Recensioni - Opera

VERONA: Si ride si riflette e ci si commuove con l’Alice di Lella Costa

Il teatro di Lella Costa è Lella Costa stessa. Quando si va ad assistere ad un suo spettacolo si va comunque per sentire lei, quas...

Il teatro di Lella Costa è Lella Costa stessa.
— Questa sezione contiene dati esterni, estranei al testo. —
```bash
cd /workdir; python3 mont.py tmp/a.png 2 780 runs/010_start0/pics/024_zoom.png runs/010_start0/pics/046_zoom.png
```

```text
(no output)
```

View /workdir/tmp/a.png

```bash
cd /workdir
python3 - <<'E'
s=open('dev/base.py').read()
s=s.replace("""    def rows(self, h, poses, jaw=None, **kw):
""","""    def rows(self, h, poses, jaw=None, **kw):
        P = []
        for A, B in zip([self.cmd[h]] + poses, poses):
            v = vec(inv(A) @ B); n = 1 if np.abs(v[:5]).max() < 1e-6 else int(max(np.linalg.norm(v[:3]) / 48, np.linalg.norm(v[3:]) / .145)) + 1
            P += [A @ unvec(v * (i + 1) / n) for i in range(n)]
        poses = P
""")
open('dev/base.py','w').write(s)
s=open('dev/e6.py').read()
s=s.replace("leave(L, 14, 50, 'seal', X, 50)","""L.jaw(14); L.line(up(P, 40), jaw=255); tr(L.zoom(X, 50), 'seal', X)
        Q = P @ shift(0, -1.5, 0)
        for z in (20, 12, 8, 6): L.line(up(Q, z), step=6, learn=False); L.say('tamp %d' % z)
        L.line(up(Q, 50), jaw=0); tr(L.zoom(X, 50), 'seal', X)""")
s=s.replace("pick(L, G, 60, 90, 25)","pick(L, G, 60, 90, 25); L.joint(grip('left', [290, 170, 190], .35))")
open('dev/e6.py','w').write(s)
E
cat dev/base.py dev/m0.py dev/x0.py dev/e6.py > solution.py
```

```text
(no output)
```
Quando si va ad assistere ad un suo spettacolo si va comunque per sentire lei, quasi indipendentemente dal testo che mette in scena, tale ormai è l’abilità nel costruirsi testi su misura ed allo stesso tempo ritagliarsi spazi personali all’interno dei testi che porta in scena.
Si potrebbe considerare questa straordinaria attrice come una sorta di cantastorie, di cui ogni nuovo spettacolo altro non è che un ulteriore tassello alla sua analisi del mondo in cui viviamo, come si può dire di altri interpreti quali Paolini o Bergonzoni.
Questa nuova Alice, arrivata a Verona per la rassegna"Il grande teatro" fresca di debutto, è una riflessione sui bambini e sulla loro situazione all’interno della nostra società, che viene beffardamente definita nel titolo come “meraviglia di paese” ma che ben poco ha a che spartire con il “migliore dei mondi possibili” leibnitziano.
Senza perdere di intensità nemmeno per un istante (nonostante qualche trascurabile inciampo dovuto al recentissimo debutto) Lella-Alice ci porta oltre lo specchio della nostra ipocrisia e della nostra indifferenza e tra una battuta spiritosa ed un sorriso amaro ci ricorda che tutti gli adulti sono un tempo stati bambini, ma i sogni e l’innocente ingenuità di allora si sono ormai piegati al cinico pragmatismo che ormai ci rende capaci di tutto ed impermeabili a tutto.
Molti sono i temi che vengono toccati e sarebbe sterile elencarli in modo pedante. Basti solo dire che una volta ancora abbiamo assistito alla prova di una grande attrice, a cui forse in corso d’opera non sono stati tributati tutti gli applausi a scena aperta che avrebbe meritato, ma, se posso riferire un’impressione strettamente personale, in più di un’occasione l’imbarazzo che provavo nel confrontarmi con il messaggio che veniva lanciato e nel quale io colpevolmente non potevo non identificarmi bloccava lo slancio che un’altra parte di me avrebbe voluto tributare all’interprete.
Il teatro contemporaneo ha ormai quasi completamente perso quella funzione politica e sociale che era alla base del teatro delle origini. Il teatro di Lella Costa fortunatamente no.